To get access to the layers, you can use the path command:
$./dist path sha256:010c454d55e53059beaba4044116ea4636f8dd8181e975d893931c7e7204fffa
sha256:010c454d55e53059beaba4044116ea4636f8dd8181e975d893931c7e7204fffa /home/sjd/go/src/github.com/docker/containerd/.content/blobs/sha256/010c454d55e53059beaba4044116ea4636f8dd8181e975d893931c7e7204fffa
This returns the a direct path to the blob to facilitate fast access. We can
incorporate this into the apply
command to get to a rootfs for redis
:
$ mkdir redis-rootfs
$ ./dist fetch docker.io/library/redis latest mediatype:application/vnd.docker.distribution.manifest.v2+json | \
jq -r '.layers[] | "sudo ./dist apply ./redis-rootfs < $(./dist path -q "+.digest+")"' | xargs -I{} -n1 sh -c "{}"
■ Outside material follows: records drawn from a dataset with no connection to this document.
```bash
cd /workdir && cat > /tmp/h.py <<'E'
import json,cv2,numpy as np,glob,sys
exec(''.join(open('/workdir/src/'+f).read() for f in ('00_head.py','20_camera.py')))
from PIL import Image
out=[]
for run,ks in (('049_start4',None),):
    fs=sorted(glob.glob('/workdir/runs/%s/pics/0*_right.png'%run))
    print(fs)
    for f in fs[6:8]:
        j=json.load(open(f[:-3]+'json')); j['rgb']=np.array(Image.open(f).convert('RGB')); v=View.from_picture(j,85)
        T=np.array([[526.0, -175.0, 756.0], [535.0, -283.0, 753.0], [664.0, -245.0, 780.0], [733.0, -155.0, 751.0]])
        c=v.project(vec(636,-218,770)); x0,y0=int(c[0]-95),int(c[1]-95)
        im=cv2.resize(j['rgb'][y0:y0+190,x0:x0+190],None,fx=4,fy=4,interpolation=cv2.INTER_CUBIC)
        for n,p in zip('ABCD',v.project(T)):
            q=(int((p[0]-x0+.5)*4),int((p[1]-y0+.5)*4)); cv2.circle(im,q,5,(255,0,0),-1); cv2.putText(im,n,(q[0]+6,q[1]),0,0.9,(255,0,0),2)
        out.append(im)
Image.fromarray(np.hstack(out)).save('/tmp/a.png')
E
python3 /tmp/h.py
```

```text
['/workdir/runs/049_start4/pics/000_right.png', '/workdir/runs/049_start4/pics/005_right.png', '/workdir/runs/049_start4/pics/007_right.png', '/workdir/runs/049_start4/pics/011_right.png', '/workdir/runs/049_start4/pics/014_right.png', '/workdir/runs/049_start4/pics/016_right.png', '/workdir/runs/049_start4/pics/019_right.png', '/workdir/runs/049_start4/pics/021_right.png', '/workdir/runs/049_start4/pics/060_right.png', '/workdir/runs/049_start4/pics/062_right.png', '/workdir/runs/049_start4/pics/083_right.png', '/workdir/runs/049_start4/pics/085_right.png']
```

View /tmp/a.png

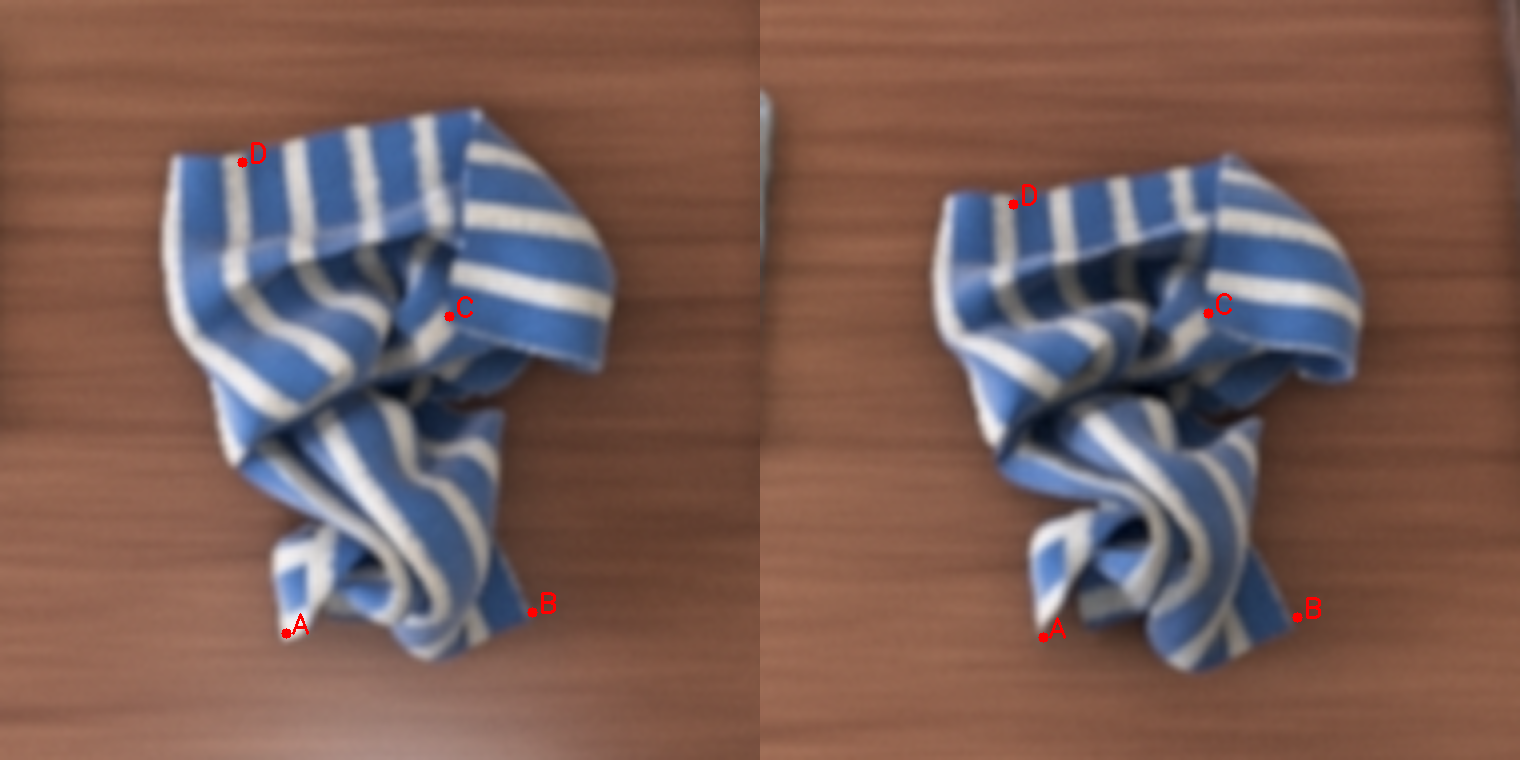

The above fetches the manifest, then passes each layer into the dist apply
command, resulting in the full redis container root filesystem. We do not do
this in parallel, since each layer must be applied sequentially. Also, note
that we have to run apply
with sudo
, since the layers typically have
resources with root ownership.
Alternatively, you can just read the manifest from the content store, rather than fetching it. We use fetch above to avoid having to lookup the manifest digest for our demo.
Note that this is mostly a POC. This tool has a long way to go. Things like
failed downloads and abandoned download cleanup aren't quite handled. We'll
probably make adjustments around how content store transactions are handled to
address this. We still need to incorporate snapshotting, as well as the ability
to calculate the ChainID
under subsequent unpacking. Once we have some tools
to play around with snapshotting, we'll be able to incorporate our
rootfs.ApplyLayer
algorithm that will get us a lot closer to a production
worthy system.
From here, we'll build out full image pull and create tooling to get runtime bundles from the fetched content.